I decided that I had to do something to help celebrate this day.  I didn’t know what might happen, given gay marriage has been legal in California in June 2013, but I had the idea to go to the Santa Clara County offices and hand out cupcakes to newlywed couples.  If someone was eloping today in celebration, they deserved the best part of weddings:  cake.

24 Cupcakes and a Pentax Camera

Banana for scale.

Given that the SCC Wedding Chapel was going to close at 3:40, I realized I didn’t have time to bake the cupcakes myself, so I got a tray of beautiful rainbow-colored cupcakes from Safeway, grabbed my camera in case anyone didn’t have someone taking pictures, and headed to downtown San Jose.

With the help of some employees, I found the wedding chapel, located adjacent to the cafeteria.  The first thirty minutes or so were rough–I almost gave up. honestly.  A news crew from NBC Bay Area showed up, thinking like I had that there would be a line of people getting married.  They left within a few minutes.

Cupcakes with Sign

You’d never know I used to do graphic design…

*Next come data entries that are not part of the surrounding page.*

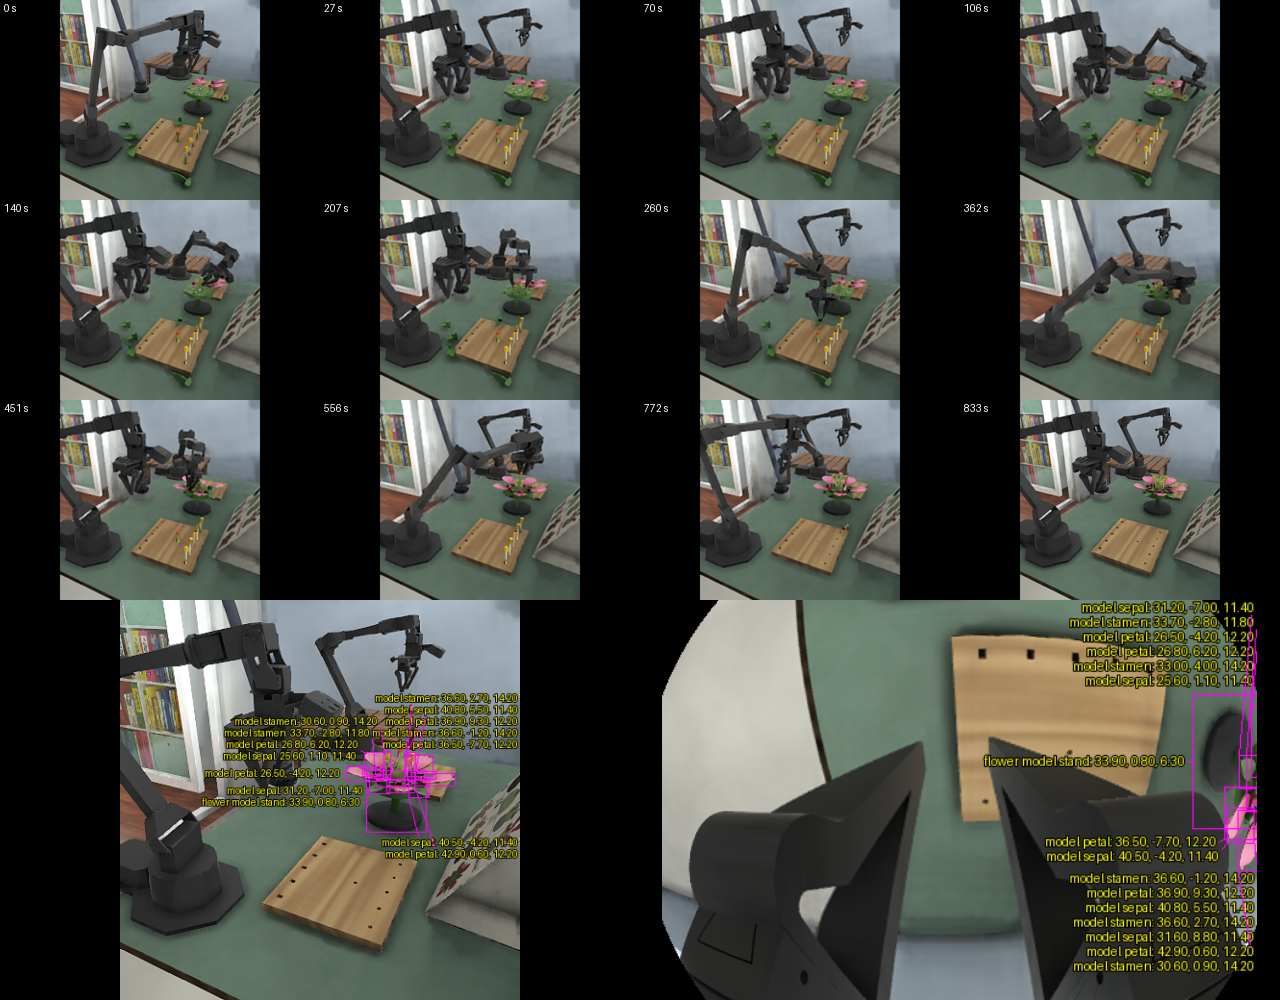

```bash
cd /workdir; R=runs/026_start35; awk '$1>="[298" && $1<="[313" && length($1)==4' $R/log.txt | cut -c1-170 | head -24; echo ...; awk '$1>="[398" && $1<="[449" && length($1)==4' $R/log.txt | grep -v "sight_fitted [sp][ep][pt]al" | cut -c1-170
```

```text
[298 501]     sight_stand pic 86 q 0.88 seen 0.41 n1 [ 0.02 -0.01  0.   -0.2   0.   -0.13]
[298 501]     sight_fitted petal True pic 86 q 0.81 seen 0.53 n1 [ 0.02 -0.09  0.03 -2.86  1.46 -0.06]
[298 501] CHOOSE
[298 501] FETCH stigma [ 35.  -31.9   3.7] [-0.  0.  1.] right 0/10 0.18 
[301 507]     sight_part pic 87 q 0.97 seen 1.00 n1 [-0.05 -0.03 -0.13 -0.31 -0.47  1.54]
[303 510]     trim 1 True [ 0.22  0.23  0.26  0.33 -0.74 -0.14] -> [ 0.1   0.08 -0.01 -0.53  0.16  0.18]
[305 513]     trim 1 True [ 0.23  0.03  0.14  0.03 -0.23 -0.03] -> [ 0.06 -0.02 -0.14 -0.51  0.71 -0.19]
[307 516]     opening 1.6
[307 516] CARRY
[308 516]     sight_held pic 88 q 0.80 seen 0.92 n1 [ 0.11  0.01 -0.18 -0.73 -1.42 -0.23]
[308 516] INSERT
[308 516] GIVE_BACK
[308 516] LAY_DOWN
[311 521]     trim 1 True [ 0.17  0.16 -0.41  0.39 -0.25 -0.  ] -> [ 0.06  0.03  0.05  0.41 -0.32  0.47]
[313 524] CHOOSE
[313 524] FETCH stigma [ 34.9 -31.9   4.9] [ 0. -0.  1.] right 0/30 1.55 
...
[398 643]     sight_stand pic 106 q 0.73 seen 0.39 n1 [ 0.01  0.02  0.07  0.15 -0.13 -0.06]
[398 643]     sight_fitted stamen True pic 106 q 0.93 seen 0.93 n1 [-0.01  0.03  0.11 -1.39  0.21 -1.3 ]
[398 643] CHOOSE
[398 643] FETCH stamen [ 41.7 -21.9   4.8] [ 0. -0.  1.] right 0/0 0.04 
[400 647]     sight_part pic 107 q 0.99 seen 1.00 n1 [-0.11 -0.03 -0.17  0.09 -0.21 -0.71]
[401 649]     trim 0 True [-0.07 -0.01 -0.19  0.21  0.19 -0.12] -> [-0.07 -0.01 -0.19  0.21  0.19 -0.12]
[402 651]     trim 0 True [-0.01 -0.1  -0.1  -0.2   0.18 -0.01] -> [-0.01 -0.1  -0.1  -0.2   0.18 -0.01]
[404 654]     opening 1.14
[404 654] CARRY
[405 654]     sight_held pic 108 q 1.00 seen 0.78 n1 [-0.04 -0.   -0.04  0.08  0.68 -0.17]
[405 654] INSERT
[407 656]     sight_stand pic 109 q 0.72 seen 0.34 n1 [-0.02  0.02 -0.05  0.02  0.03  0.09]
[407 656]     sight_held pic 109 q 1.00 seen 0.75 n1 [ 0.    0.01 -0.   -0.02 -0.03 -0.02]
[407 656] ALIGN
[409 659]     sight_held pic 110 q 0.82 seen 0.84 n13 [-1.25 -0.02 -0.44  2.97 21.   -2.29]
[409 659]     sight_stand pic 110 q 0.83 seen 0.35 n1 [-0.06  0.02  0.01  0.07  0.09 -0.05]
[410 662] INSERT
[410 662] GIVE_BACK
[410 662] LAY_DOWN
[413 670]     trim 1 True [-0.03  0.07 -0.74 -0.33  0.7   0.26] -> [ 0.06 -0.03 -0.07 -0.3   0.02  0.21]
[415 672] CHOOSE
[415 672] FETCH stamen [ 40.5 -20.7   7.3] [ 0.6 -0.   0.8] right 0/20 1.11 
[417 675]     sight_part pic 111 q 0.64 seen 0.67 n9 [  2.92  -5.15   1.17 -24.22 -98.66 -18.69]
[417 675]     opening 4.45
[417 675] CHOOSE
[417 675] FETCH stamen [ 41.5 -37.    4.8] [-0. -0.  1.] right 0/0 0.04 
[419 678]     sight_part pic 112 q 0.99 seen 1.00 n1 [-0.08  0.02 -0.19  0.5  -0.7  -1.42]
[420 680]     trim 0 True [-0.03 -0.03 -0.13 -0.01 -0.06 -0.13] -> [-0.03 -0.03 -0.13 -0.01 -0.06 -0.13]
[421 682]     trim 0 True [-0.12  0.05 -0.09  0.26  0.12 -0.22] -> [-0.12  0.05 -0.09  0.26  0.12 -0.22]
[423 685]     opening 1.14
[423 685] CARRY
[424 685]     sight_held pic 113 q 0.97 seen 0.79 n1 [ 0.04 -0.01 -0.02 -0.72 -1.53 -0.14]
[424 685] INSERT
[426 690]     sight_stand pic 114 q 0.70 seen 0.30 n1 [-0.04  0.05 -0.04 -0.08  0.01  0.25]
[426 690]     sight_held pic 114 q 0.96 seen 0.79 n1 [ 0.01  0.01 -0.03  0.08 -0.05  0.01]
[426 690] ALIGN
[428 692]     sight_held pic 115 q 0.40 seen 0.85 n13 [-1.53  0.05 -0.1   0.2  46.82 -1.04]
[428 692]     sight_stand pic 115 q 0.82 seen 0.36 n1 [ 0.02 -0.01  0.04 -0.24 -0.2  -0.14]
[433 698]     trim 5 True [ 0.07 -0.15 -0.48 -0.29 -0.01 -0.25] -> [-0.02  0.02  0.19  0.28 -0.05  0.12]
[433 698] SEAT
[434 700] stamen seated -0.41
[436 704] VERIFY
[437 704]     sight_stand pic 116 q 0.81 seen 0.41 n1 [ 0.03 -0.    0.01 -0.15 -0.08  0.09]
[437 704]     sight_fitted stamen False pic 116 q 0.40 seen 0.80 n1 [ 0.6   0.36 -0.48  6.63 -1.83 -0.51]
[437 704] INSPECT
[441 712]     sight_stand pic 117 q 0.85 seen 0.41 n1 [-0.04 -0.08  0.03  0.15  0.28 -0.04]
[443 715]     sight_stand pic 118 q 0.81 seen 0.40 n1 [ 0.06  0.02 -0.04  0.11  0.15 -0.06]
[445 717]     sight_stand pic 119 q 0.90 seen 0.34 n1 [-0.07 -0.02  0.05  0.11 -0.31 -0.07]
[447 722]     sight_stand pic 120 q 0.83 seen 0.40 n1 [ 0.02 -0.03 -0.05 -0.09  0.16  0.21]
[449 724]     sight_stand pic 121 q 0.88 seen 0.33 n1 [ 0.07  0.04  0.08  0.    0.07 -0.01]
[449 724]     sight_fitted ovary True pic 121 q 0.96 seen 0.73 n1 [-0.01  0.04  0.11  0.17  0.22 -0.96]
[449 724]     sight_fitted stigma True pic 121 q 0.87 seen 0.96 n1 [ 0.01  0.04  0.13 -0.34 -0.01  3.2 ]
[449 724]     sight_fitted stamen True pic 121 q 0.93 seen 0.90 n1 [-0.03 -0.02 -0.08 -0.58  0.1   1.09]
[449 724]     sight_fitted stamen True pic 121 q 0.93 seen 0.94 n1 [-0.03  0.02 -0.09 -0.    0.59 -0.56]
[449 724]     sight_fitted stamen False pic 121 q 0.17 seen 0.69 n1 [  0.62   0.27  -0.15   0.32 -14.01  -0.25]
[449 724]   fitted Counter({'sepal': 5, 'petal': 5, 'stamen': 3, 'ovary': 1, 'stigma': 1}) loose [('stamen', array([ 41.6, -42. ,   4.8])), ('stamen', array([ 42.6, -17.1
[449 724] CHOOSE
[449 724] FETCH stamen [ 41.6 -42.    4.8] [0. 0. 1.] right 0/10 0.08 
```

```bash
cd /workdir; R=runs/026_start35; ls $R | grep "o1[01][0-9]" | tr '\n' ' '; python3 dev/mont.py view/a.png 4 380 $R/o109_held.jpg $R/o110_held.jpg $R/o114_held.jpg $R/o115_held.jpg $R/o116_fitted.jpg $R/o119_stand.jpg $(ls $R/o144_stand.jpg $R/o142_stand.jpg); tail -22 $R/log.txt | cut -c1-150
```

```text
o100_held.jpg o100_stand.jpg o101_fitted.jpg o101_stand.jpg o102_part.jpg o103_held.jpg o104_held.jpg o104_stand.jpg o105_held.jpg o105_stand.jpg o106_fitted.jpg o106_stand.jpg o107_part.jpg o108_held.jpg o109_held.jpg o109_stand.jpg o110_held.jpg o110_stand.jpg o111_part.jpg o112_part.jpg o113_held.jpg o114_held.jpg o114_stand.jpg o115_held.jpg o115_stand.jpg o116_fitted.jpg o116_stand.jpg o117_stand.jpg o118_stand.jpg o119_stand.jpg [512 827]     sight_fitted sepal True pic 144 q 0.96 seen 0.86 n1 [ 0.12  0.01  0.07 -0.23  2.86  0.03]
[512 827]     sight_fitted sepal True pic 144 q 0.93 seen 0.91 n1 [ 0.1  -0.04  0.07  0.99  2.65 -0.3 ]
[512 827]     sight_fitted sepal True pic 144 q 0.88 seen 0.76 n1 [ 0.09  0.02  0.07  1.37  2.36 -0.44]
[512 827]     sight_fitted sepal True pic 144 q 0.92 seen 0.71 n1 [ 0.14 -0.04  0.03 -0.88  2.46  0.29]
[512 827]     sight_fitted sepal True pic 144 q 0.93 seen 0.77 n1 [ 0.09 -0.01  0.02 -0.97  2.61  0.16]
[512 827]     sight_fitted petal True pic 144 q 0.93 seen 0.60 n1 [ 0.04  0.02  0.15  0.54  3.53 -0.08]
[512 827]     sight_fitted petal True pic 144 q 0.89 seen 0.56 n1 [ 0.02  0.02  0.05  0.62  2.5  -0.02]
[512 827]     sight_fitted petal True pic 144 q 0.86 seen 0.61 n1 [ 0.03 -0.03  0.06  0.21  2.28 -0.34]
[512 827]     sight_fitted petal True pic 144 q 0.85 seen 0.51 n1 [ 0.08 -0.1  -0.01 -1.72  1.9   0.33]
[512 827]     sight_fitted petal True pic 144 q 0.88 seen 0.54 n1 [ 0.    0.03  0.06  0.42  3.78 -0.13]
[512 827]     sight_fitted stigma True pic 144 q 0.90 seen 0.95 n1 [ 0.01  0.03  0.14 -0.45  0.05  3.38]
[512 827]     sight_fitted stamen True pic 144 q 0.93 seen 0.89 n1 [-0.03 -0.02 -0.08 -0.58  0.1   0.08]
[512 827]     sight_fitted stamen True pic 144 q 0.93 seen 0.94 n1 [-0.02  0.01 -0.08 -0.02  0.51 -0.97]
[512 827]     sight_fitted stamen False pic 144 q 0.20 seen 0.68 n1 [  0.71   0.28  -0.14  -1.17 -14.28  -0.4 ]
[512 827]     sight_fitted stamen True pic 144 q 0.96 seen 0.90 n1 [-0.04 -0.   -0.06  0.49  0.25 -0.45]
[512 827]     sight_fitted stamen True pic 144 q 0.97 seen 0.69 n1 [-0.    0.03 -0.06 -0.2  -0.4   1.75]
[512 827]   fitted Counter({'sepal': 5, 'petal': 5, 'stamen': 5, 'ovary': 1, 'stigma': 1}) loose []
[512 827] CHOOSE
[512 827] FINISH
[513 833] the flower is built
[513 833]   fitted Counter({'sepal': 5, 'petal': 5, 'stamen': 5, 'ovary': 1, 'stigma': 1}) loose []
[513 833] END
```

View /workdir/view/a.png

I decided to give it fifteen more minutes, and I’m so glad I did.  I got to witness four couples getting ready to get married yesterday (I didn’t actually enter the chapel).  I had positioned myself near the entrance of the chapel at one of the cafeteria tables.  It was a little awkward at first–I was just sitting there, and several people just assumed I was waiting for another wedding.

Eventually, the universe smiled and someone asked me what the cupcakes were all about.  And I explained to them what I was hoping to do: bring a little wedding cake joy to anyone getting married on this historic day.

The idea was a hit, and I almost started crying.  After that, everything just kind of flowed perfectly.  I met four couples yesterday, some opposite-sex, some same-sex, all super happy to be getting married that day.  I’m actually on the official camera rolls of one of the couples, which was so fun.

Happy couple at wedding.

Super happy couple!

I wanted to share this with you all simply because it was fun.  And appreciated.  Small gestures as allies can go a long way toward showing people how much others care.  Pride is happening up in San Francisco this weekend, and I’m sure it’s going to be one of the most amazing on record.  I’m not sure if I’m going to be able to take part, but being around yesterday’s couples totally filled a need to be outside doing something that I didn’t realize I had been missing.  It’s been a whirlwind couple weeks of events for our nation, between the events Charleston and SCOTUS’ decisions on the ACA and FHA.  I’ve been outside my bubble of close friends and family, so going out and doing something fun simply for the sake of doing it was refreshing.  And seeing the joy of the happy couples getting married (and enjoying cake–who doesn’t love cake??) was so worth it.

Bride eats cupcake.

The speed with which she ate this cupcake was inspiring.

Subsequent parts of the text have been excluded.